The two reports were very influential in reinvigorating the FTC. So, too, were President Nixon’s initial appointees following publication of the reports. President Nixon first appointed as chairman Caspar Weinberger, later Secretary of Defense in the Reagan Administration, and then Miles Kirkpatrick, a distinguished Philadelphia lawyer who had chaired the ABA study. The FTC’s Congressional overseers viewed their tenures as highly successful, particularly in making the agency more aggressive in both antitrust and consumer protection matters.[12]

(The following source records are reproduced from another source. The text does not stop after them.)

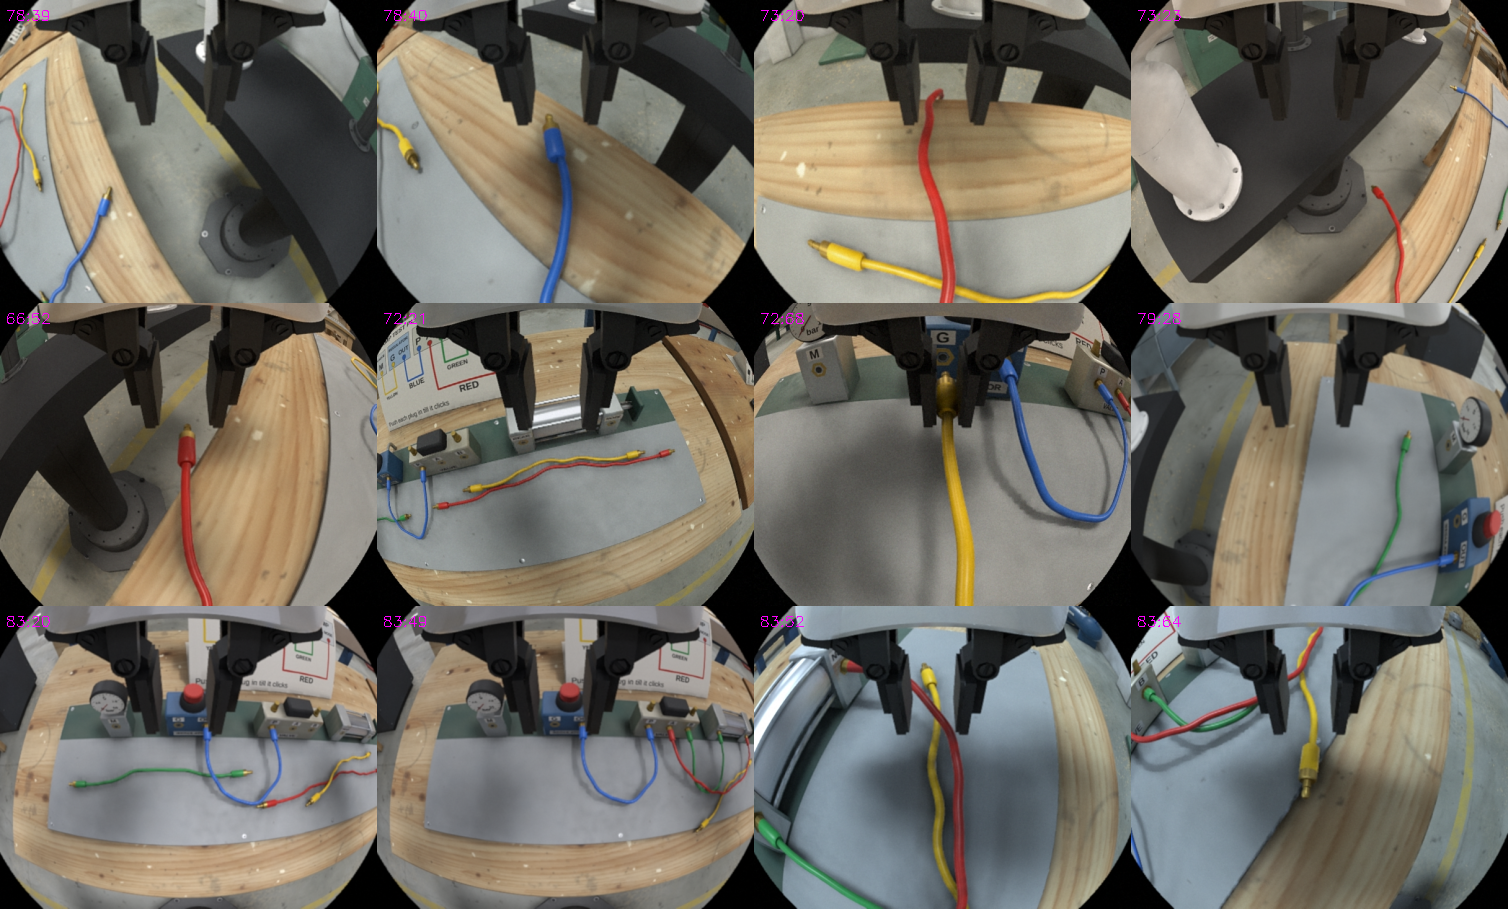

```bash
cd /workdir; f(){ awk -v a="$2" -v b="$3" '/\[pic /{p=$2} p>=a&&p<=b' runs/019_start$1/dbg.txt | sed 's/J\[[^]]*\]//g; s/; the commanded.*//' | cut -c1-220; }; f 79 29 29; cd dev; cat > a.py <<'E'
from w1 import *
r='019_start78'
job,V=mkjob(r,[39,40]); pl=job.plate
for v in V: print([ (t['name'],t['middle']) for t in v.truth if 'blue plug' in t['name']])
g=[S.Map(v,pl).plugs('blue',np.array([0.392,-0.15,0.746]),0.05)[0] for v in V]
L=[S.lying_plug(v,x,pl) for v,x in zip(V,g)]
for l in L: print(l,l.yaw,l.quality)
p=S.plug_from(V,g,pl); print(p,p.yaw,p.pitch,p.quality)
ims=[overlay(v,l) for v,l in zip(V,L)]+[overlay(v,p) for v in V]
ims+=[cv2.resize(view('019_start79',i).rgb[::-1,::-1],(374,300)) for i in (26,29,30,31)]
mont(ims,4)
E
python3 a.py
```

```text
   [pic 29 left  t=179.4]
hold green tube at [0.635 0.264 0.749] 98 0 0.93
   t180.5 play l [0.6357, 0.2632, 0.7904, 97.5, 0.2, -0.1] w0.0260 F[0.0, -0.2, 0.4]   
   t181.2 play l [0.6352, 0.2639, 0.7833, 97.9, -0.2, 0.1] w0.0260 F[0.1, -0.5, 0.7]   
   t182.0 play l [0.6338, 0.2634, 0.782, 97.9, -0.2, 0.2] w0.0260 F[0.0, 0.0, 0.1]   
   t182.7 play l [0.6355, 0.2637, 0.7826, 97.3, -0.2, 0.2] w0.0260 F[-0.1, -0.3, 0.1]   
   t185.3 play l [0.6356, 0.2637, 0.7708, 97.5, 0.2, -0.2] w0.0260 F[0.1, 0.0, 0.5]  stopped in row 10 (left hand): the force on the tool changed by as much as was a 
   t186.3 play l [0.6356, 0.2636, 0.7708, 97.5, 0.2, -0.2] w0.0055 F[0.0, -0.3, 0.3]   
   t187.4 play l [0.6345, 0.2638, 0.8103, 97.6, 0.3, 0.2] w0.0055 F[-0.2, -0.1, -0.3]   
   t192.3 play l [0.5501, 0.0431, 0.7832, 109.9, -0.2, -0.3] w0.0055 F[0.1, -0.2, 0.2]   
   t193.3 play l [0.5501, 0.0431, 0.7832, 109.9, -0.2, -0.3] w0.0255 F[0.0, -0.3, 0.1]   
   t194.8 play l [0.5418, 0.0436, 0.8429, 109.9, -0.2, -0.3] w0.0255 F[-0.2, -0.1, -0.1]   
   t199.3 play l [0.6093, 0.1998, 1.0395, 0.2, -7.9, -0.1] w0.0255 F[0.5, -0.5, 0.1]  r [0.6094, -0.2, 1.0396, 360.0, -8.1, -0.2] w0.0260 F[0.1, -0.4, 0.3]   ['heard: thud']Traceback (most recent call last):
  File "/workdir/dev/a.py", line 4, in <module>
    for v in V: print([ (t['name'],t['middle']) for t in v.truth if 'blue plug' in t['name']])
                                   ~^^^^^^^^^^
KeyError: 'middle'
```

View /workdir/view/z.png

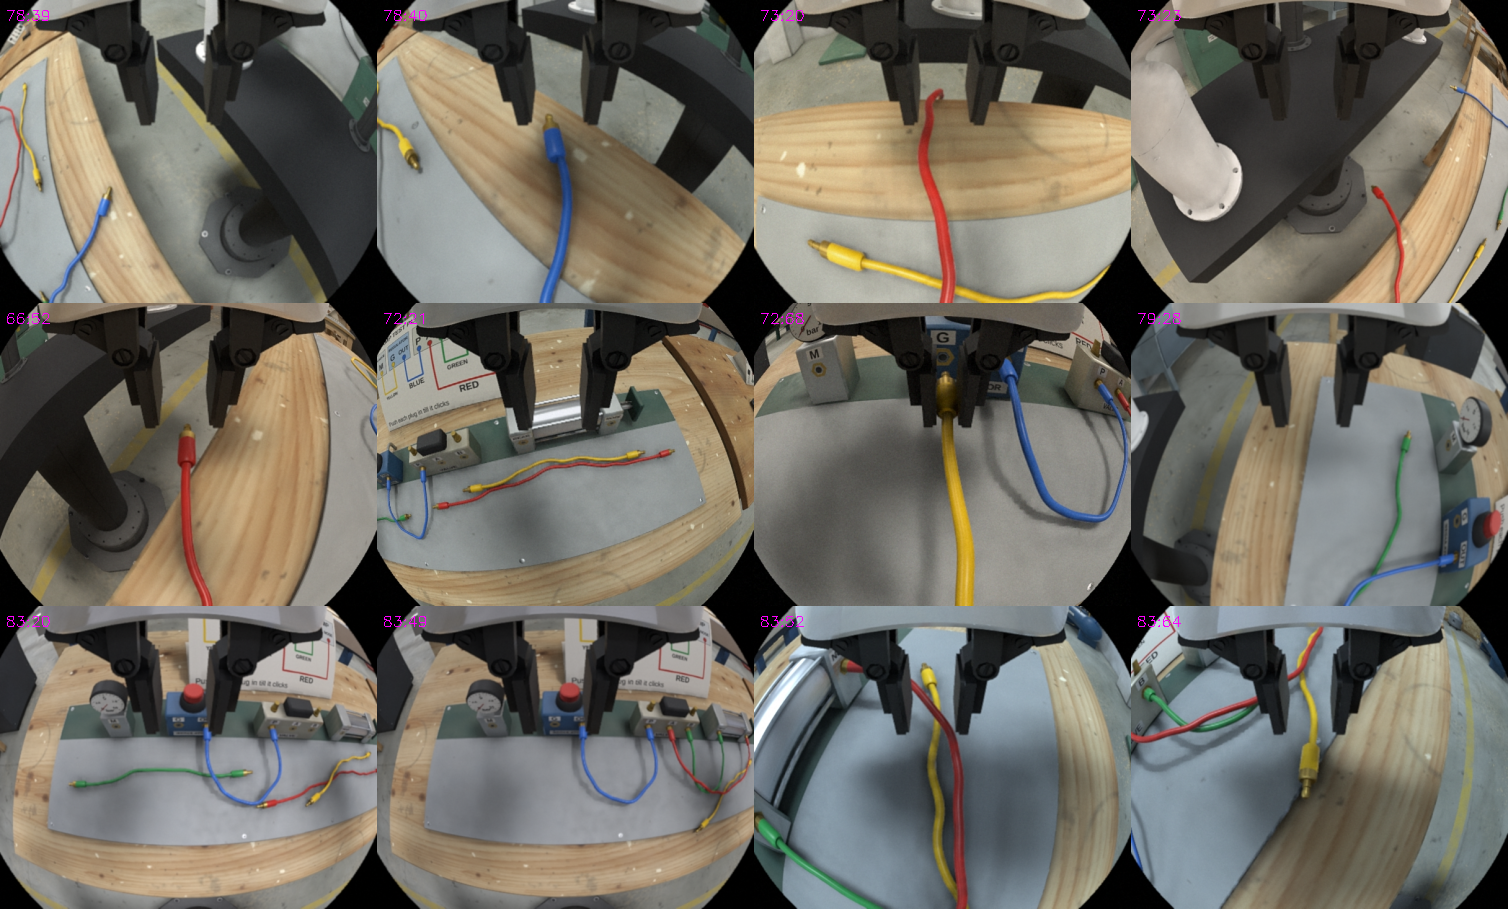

Further, in 1972, in the S & H Green Stamps case, the Supreme Court ruled that Section 5, as amended by the Wheeler-Lea Act, “empower(s) the Commission to proscribe practices as unfair or deceptive in their effect upon consumers regardless of their nature or quality as competitive practices or their effect on competition.”[13]

And finally, in the wake of the Watergate scandal, a reform minded Congress provided the FTC with additional encouragement to engage in vigorous consumer protection activities. On January 4, 1975, the Magnuson-Moss Warranty – Federal Trade Commission Improvement Act was enacted into law.[14] It confirmed the Commission’s right to promulgate substantive trade regulation rules.

Thus, by the mid-1970s, an expectation that the FTC would pursue significant and innovative consumer protection initiatives was well established. And in accordance with the expectation, President Carter nominated Michael Pertschuk as chairman of the agency. The new chairman had been a prominent Congressional aide, an important drafter of the Magnuson-Moss Act. He also had a strong and well-deserved reputation as a consumer champion.

What happened next can be summarized only at some cost to an appreciation of how unusual were the events and how extended their consequences.[15] In April, 1977, just as Pertschuk assumed the chairmanship, two public interest groups filed a petition seeking to have the FTC regulate children’s television advertising. Over the rest of the year, Pertschuk and officials in the FTC’s Bureau of Consumer Protection[16] studied the matter. One of the issues of particular concern involved advertising of highly sugared products, especially cereal. Among other things, Pertschuk made both public statements and engaged in correspondence with elected and appointed officials about the issue.[17]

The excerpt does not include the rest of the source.